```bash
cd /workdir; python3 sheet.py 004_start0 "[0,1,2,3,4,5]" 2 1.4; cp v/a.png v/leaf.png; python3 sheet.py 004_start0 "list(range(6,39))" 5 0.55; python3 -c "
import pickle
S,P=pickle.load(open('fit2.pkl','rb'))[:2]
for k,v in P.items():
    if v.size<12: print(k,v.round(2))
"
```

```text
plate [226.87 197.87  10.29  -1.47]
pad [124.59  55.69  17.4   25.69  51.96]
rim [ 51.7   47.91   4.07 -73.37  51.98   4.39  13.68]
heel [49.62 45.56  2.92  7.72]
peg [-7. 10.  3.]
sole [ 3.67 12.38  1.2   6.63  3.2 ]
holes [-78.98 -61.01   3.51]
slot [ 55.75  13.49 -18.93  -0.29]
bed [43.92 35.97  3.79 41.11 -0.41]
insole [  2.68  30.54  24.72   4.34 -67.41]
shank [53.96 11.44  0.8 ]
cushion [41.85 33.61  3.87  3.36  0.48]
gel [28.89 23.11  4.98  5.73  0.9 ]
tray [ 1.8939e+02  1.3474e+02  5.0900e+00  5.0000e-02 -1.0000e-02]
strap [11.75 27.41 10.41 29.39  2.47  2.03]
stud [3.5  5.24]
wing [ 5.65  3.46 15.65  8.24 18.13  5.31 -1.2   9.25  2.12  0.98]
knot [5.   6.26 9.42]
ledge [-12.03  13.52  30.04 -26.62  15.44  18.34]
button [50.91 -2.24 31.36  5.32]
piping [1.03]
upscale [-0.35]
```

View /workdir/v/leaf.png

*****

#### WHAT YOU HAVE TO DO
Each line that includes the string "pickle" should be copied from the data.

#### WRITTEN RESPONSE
import pickle
S,P=pickle.load(open('fit2.pkl','rb'))[:2]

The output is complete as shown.